Dai para frente ele começou a beber alguma coisa que não dava para ver o que era. Comecei a ficar com sede. Pedi por água.
“Não sai dai. É trabalho.”
Ele já não falava comigo durante as fotos. Eu começava a perder a noção do horário, virava de um lado para o outro, fazia poses de tudo que era jeito, deitada, na ponta dos pés, ajoelhada: quantas fotos mais?

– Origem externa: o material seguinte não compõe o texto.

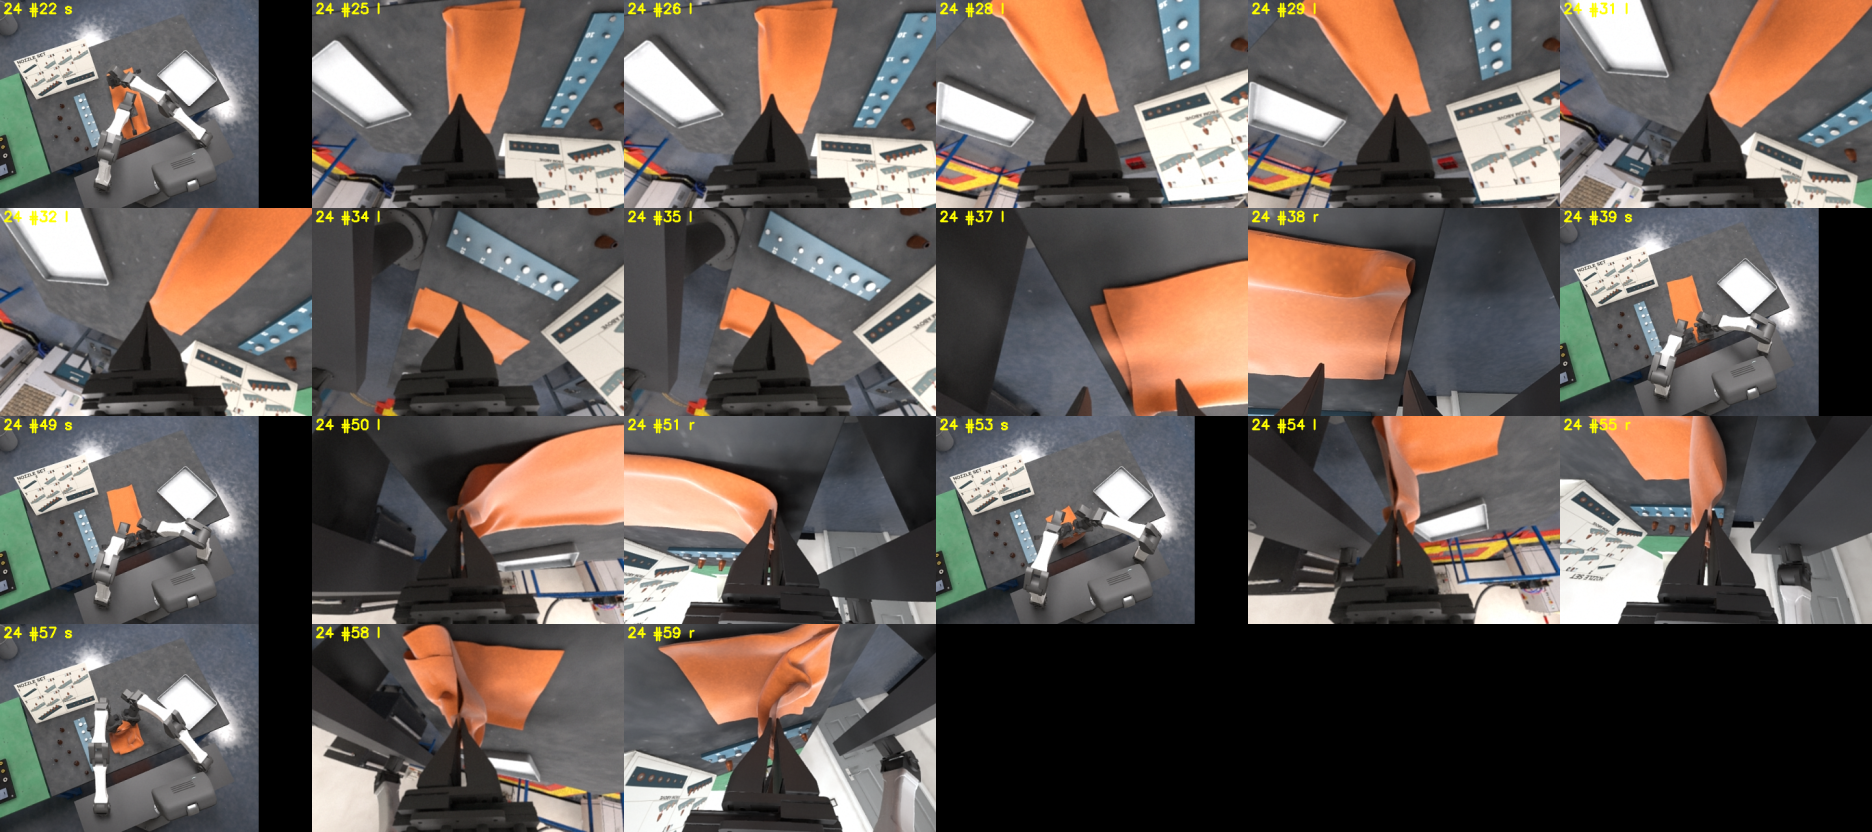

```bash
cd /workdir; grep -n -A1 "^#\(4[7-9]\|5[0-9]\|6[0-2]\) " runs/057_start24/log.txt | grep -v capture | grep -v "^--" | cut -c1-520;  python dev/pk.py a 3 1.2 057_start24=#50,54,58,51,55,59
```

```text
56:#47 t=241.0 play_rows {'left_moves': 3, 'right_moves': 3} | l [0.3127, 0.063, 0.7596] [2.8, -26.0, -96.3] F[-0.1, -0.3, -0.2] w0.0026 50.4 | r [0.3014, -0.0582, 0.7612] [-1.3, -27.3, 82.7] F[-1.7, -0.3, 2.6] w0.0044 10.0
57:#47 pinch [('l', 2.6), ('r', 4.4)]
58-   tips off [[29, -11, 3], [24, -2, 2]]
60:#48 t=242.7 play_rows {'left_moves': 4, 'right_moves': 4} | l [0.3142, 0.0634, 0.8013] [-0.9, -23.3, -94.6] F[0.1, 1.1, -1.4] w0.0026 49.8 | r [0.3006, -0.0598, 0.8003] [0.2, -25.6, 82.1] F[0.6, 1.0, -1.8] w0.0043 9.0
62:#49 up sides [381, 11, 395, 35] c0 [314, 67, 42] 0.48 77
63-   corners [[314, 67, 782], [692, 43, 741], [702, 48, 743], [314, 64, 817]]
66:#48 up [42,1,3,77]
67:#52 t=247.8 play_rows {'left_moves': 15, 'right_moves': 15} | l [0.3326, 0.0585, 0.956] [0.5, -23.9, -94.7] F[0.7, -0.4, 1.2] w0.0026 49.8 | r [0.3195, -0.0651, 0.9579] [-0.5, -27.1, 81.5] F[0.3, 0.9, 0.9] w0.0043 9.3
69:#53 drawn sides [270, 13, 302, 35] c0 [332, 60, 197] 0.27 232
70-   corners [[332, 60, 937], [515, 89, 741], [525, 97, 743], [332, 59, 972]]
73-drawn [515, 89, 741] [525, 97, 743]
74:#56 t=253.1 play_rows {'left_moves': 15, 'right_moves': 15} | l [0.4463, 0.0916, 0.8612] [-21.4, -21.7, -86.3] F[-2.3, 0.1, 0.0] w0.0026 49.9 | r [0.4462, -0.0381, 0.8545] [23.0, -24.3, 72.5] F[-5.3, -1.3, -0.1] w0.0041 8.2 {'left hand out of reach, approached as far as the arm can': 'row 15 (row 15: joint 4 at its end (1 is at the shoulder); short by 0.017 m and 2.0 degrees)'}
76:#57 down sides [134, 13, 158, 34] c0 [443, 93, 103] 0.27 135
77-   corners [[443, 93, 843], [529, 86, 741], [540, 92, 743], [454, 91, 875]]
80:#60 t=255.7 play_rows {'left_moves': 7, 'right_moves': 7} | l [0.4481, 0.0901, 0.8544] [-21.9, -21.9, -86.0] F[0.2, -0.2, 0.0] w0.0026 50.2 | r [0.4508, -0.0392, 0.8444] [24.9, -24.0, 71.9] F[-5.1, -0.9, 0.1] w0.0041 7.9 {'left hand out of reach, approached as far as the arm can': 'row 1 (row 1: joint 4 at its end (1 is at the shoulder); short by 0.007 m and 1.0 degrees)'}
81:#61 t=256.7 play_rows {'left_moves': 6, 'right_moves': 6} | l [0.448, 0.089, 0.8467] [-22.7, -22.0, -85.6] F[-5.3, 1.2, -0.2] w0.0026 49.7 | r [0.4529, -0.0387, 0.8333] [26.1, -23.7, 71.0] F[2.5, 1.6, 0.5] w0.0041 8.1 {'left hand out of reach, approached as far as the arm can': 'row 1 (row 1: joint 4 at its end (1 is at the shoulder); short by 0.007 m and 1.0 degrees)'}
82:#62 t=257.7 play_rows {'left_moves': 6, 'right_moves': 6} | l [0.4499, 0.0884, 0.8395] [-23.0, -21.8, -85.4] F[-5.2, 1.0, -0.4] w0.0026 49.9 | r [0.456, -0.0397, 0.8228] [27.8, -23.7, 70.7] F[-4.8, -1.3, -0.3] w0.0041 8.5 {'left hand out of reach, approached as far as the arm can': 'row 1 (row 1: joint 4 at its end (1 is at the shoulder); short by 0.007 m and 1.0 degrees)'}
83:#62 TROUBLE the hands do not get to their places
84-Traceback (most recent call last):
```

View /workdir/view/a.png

Notou minha impaciência. Fez dois ou três elogios: bonito, bonito. Às vezes, deixava a máquina no canto, e mexia na lanterna, é verdade. Mudava de posição, deixava uma parte do meu corpo iluminada, a outra ficava escura. Tirei as pantufas do pé, coloquei em frente aos seios, mordi cada uma, depois mordi as duas de uma só vez, dei alguns tapinhas na minha bunda com o mico-leão, deslizei a pantufa do pé esquerdo da minha boca até o umbigo. Repeti isso quinze vezes. Minha cabeça estava doendo por causa do falso desmaio, estava exausta. Finalmente ele chegou com água para mim, eu já estava escorada na parede, nem percebi.
“Meu anjo.”
Fui acordar desse jeito, naquele Gol branco, no meio do Borba Gato, com o barulho dos carros, o vidro arrebentado do lado esquerdo, deitada no banco de trás. Umas crianças gritavam que eu estava morta, acordei confusa, ela morreu, ela morreu, muita buzina, ela morreu, eu não entendia nada. Alguém me cobriu com uma camiseta, um velho arriscou uma respiração boca a boca, tentei empurrá-lo com o pouco de força que eu tinha no momento. O gel, o perfume, o endereço da casa, o nome, não sei onde trabalhava, não vi o amigo dele nem sei o nome. Também não sei o sobrenome do Antônio. Não sei se ele mora mesmo naquela casa. Que desgraçado. Moça, jura para mim, no meu olho: meu Josué não vai mesmo nunca saber disso? Não esquece, pelo amor, de fazer o desenho dele ai, com o olho torto que nem o diabo: cem por cento estrábico.